Saturday, July 9, 2011

Caramel Praline Profiteroles

These are really decadent, even for profiteroles. Also, it was a more painful experience than expected because I burnt my hand twice on the hot caramel, and am in agony even as I type this. Other than that they turned out well, though really I was in too much pain to enjoy them. 

For the choux pastry:
1/2 cup (65 grams) all purpose flour
1/2 teaspoon granulated white sugar
1/4 teaspoon salt
1/4 cup (4 tablespoons) (60 grams) unsalted butter
1/2 cup (120 ml) water
2 large eggs, lightly beaten

Preheat oven to 200 degrees C and place rack in center of oven. Line a baking sheet with parchment paper. 
In a bowl sift together the flour, sugar and salt. Set aside. 
Place the butter and water in a heavy saucepan over medium heat and bring to a boil. Remove from heat and, with a wooden spoon or spatula, quickly add the flour mixture. Return to heat and stir constantly until the dough comes away from the sides of the pan and forms a thick smooth ball (about a minute or two). Transfer the dough to your electric mixer, or with a hand mixer, and beat on low speed a minute or two to release the steam from the dough. Once the dough is lukewarm start adding the lightly beaten eggs and continue to mix until you have a smooth thick sticky paste.

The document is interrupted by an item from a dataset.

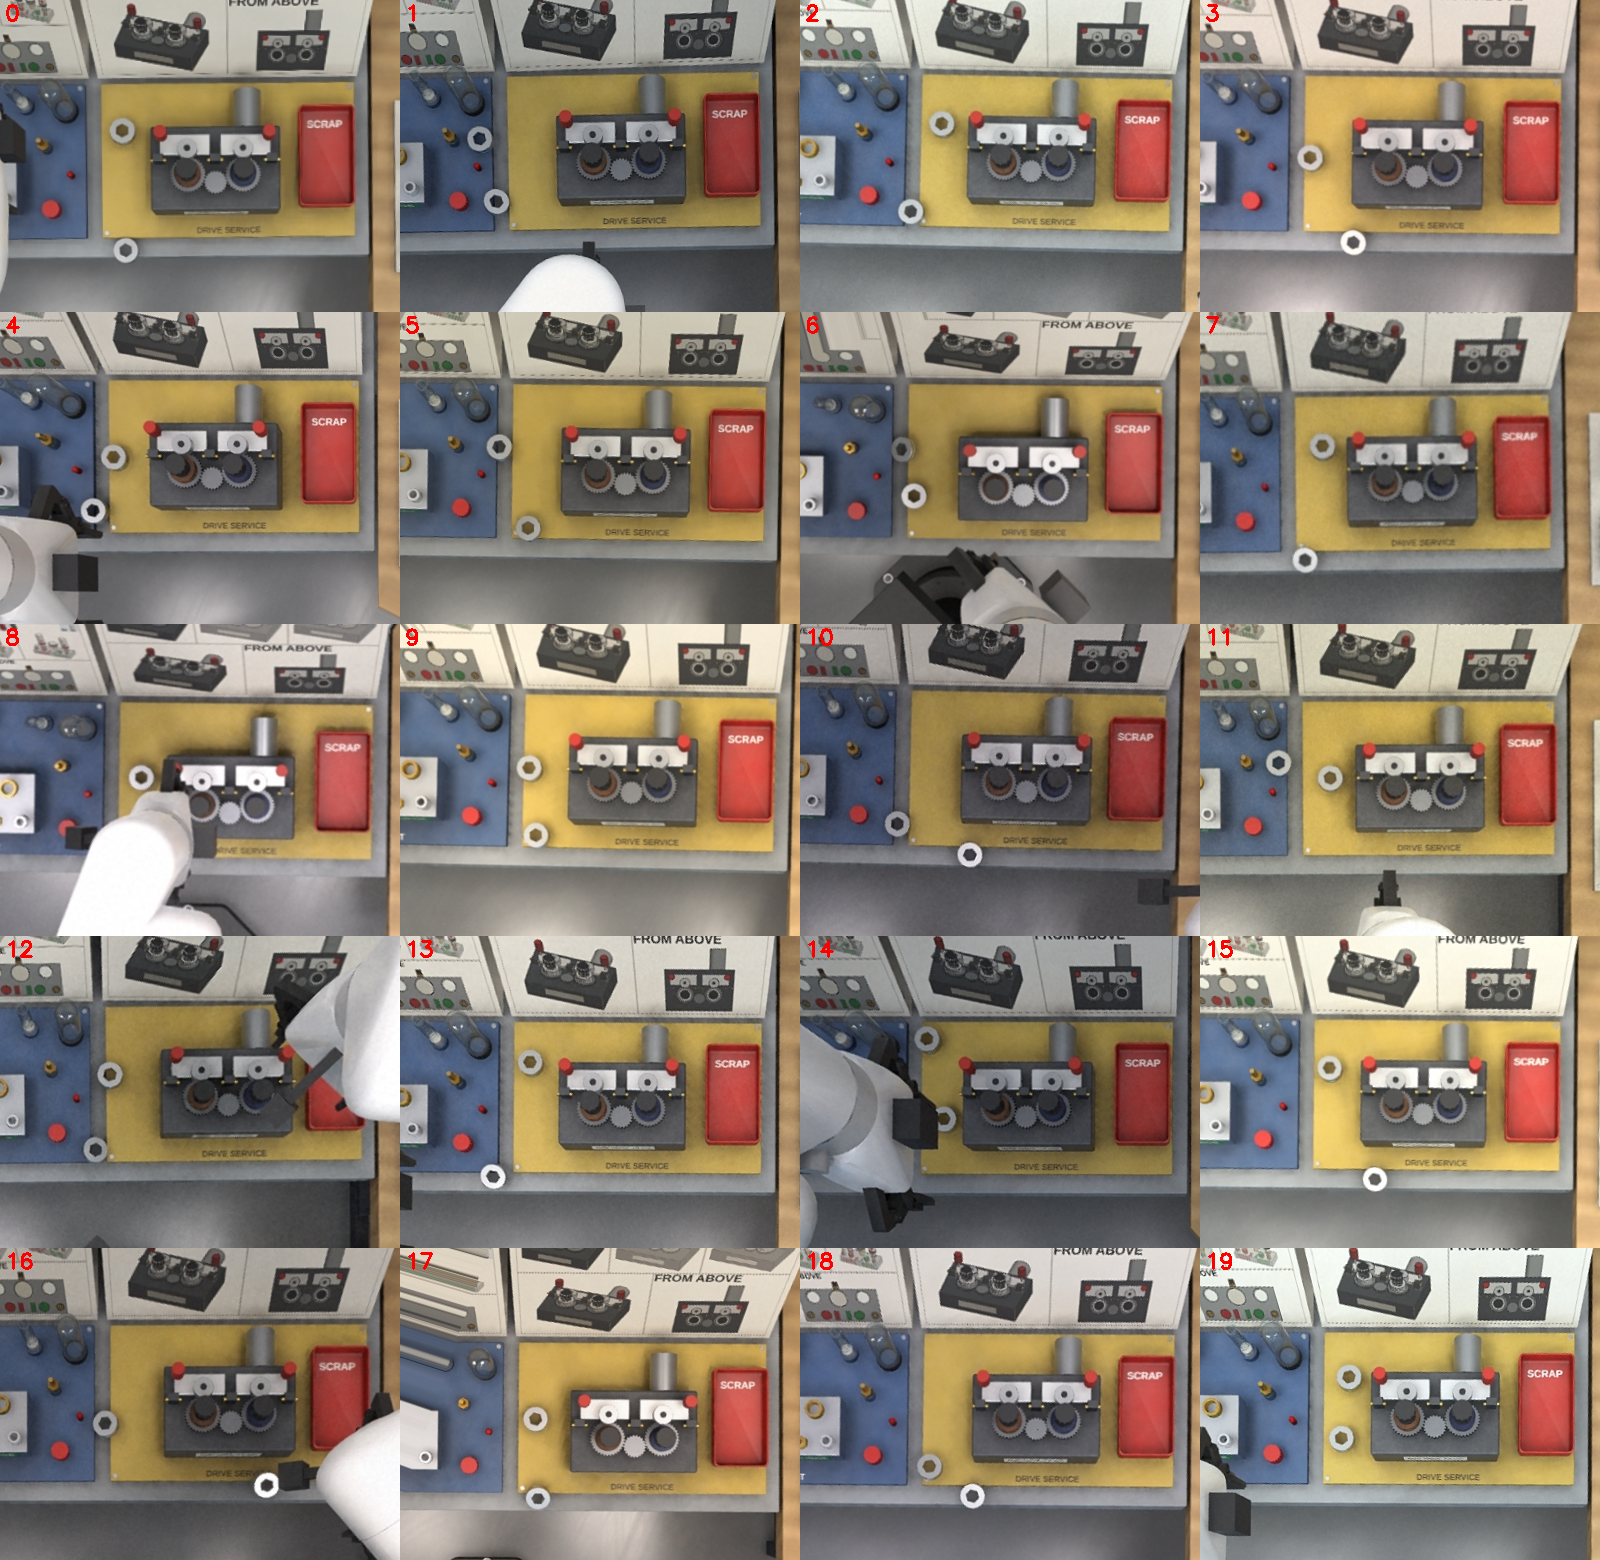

Spoon or pipe 12 mounds of dough onto the baking sheet, spacing them a couple of inches apart. Beat together the egg and salt for the glaze. With a pastry brush, gently brush the glaze on the tops of the dough. 
Bake for 15 minutes and then reduce the oven temperature to 175 degrees C. Bake for a further 20 to 30 minutes or until the shells are a nice amber color and when split, are dry inside. Turn the oven off and, with the oven door slightly ajar, let the shells dry out for a further 10 - 15 minutes. Remove from oven and let cool on a wire rack. 

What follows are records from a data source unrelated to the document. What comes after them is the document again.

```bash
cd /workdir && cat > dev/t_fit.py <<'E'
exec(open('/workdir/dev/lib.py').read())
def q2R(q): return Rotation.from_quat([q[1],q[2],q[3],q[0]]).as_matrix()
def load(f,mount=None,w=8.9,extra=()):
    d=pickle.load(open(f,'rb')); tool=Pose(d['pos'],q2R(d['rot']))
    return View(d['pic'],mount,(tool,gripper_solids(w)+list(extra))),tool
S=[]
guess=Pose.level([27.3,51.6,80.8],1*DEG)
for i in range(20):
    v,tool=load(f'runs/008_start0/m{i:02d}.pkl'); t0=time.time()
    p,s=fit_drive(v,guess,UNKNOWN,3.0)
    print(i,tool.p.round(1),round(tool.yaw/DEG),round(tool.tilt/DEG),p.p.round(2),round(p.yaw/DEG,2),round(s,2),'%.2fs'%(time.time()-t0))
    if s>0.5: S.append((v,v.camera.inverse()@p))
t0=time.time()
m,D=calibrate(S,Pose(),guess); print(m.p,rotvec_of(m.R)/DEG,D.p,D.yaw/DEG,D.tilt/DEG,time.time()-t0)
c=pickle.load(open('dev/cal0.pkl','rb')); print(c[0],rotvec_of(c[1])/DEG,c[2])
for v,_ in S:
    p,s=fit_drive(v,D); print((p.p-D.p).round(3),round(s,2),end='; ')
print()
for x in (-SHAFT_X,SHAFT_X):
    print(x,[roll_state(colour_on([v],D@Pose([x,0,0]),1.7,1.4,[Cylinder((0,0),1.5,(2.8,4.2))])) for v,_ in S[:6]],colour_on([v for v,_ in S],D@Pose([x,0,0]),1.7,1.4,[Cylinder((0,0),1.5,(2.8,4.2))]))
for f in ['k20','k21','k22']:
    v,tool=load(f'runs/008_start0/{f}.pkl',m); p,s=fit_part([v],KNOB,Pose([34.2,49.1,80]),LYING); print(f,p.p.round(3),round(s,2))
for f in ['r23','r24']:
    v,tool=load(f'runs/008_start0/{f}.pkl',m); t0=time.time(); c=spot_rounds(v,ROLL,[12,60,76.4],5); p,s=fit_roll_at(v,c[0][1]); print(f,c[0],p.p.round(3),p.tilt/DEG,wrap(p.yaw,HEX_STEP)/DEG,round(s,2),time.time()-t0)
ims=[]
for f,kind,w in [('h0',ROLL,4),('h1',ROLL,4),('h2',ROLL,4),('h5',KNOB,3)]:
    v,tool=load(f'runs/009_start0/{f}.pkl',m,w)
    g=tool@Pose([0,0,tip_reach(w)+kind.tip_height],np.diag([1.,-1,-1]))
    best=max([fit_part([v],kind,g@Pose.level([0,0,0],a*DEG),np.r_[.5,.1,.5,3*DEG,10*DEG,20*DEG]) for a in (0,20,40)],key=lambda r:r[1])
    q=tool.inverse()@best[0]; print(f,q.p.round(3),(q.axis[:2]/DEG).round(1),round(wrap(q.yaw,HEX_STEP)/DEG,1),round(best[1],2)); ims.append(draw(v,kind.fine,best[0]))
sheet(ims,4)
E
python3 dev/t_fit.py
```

For the praline filling and caramel sauce:
200 grams sugar
1/4 water
70 grams dark chocolate, melted
50 grams hazelnuts
50 grams almonds
1 cup + 2 tablespoons double cream

Ice cream to serve

Spread the hazelnuts and almond over parchment paper. Bring the sugar and water to a boil in a saucepan, and let it bubble until it becomes caramel (takes about 5 mins). Pour half of this caramel onto the hazelnuts and almonds and leave to cool. Add two spoons of double cream to the rest of the caramel and stir to make the caramel sauce.
When the nut and caramel mixture cools, split it and put it into a food processor. Add the melted chocolate and process until it becomes paste. Whip the cup of double cream until you get peaks and mix it with the praline paste for the praline filling.